Australian Dictionary of Biography

  • Tip: searches only the name field
  • Tip: Use double quotes to search for a phrase

Cultural Advice

Aboriginal and Torres Strait Islander people should be aware that this website contains names, images, and voices of deceased persons.

In addition, some articles contain terms or views that were acceptable within mainstream Australian culture in the period in which they were written, but may no longer be considered appropriate.

These articles do not necessarily reflect the views of The Australian National University.

Older articles are being reviewed with a view to bringing them into line with contemporary values but the original text will remain available for historical context.

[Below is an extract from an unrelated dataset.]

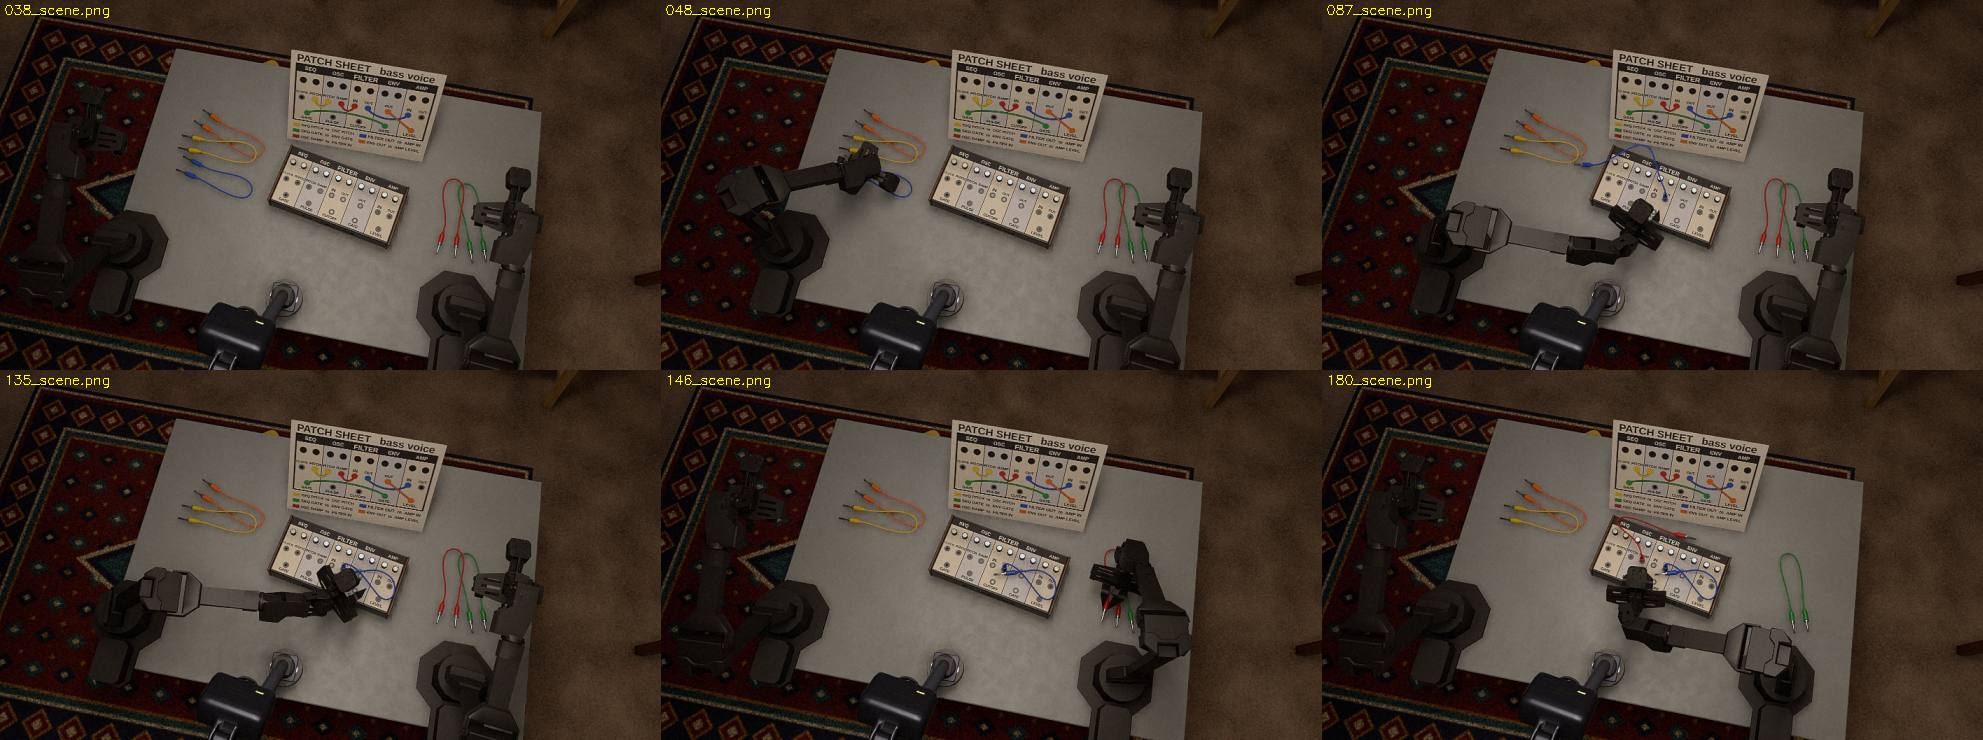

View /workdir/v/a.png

Ladislas Adam de Noskowski (1892–1969)

by L. K. Paszkowski

This article was published:

Ladislas Adam de Noskowski (1892-1969), journalist, was born on 24 April 1892 in Warsaw, son of Piotr de Noskowski, landowner, newspaper-proprietor and publisher, and his wife Stefanja, née Szawlowska. His parents belonged to the upper class of Polish squires or szlachta; the noted composer Zygmunt de Noskowski (1846-1909) was his uncle. Brought up a Catholic, he was educated at Chrzanowski's private high school in Warsaw and in Switzerland and claimed to have attended the University of Warsaw and the Ecole Libre des Sciences Politiques in Paris.

De Noskowski arrived in Sydney on 24 April 1911 as a tourist. A Russian subject, he was naturalized on 4 May 1914 but soon left for California. At Hollywood he played in a number of films including Malcolm in Shakespeare's Macbeth (1916) with Sir Herbert Beerbohm Tree in the title role. Paderewski, on a concert tour of California in 1916, engaged de Noskowski as a secretary to help him in his political work for the Polish National Committee. De Noskowski later became secretary of a monthly journal, Free Poland, financed by the Polish National Alliance.

In February 1918 de Noskowski returned to Sydney; on 4 March he married Beatrice Barnett (d.1960) at Glebe Methodist Church and settled at Neutral Bay. Until 1919 he was a translator and interpreter on the staff of the Australian Military Forces censor. Classified as an A2 secondary teacher, he taught French, history and geography at the Cleveland Street (1920-22), Mosman (1922-26) and Manly (1926) intermediate high schools. Pressure of journalistic work caused him to resign on 30 June 1926: from 1919 he had been music critic of the Sydney Mail and contributed articles (mainly on music, history and Poland) to the Sydney Morning Herald, Evening News, Art in Australia, the Home, the Shakespearean Quarterly and Musical Australia. From 1925 he was critic and later editor until 1929 of the Australasian Phonograph Monthly. In 1927-33 he wrote two weekly columns, 'New Records' and 'Player Piano Rolls', either under his own name or the pseudonym 'Paolo' for the Sydney Morning Herald, and in 1929-31 he also conducted his own monthly, Australian Phonograph News. He was also correspondent for the Chicago periodical, Musical Leader. After World War II he introduced musical programmes for the Australian Broadcasting Commission.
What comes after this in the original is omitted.